Learn about the different types of bonds and how they work…
Originally posted by Thomas (TJ) Underwood on August 30, 2014
It is important that you are aware of how bonds work and you are keenly aware of the different types of bonds available. In this discussion we will discuss the different types of bonds and the advantages and disadvantages of each.
Be sure to apply what you are learning to your individual situation as what may be appropriate for one person may not be appropriate for you.
A bond is an investment instrument (fixed income) that you can utilize to provide income (yield) and possibly profit if the principal amount you paid for the bond goes up. Bond prices are dependent upon interest rate movement.
If you purchase a bond for $10,000 and at 3% yield you will receive coupon payments twice a year for $300. If the bond price rises based on the market (the market interest rate drops) your yield will go down, however your bond will be worth more than you initially paid.

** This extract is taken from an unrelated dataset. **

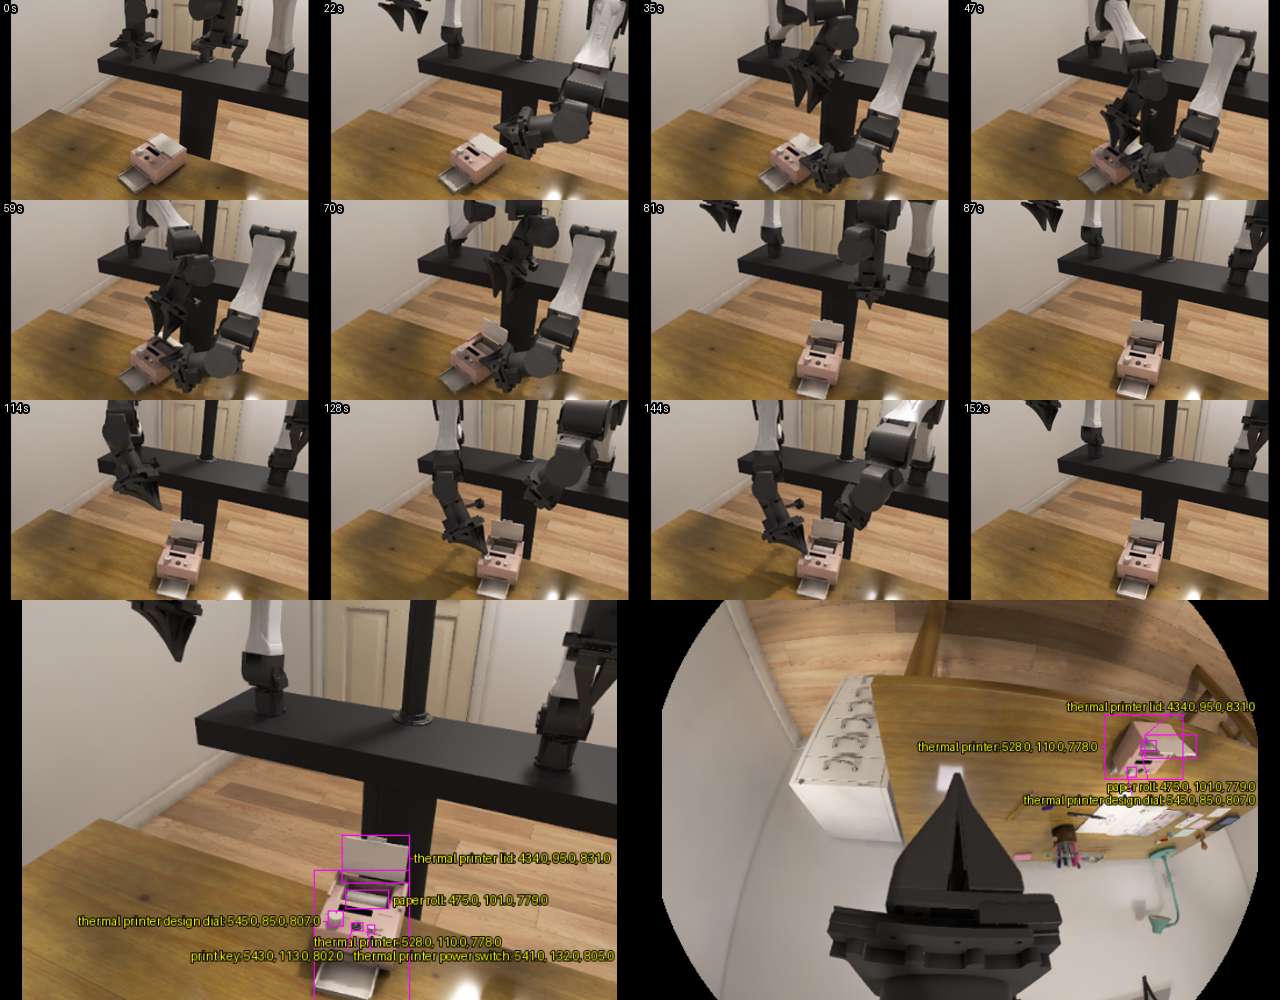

Likewise, if you purchase a bond for $10,000 and at 3% yield you will receive coupon payments twice a year for $300. If the bond price falls based on the market (the market interest rate rises) your yield will go up, however your bond will be worth less than you initially paid.
Some bond funds pay monthly and many bond funds have low expenses.
You must always realize that Bond prices have an inverse relationship—meaning that if the interest rates go up the bond price (amount that you purchased the bond for) will fall. If interest rates go down, the bond price will rise.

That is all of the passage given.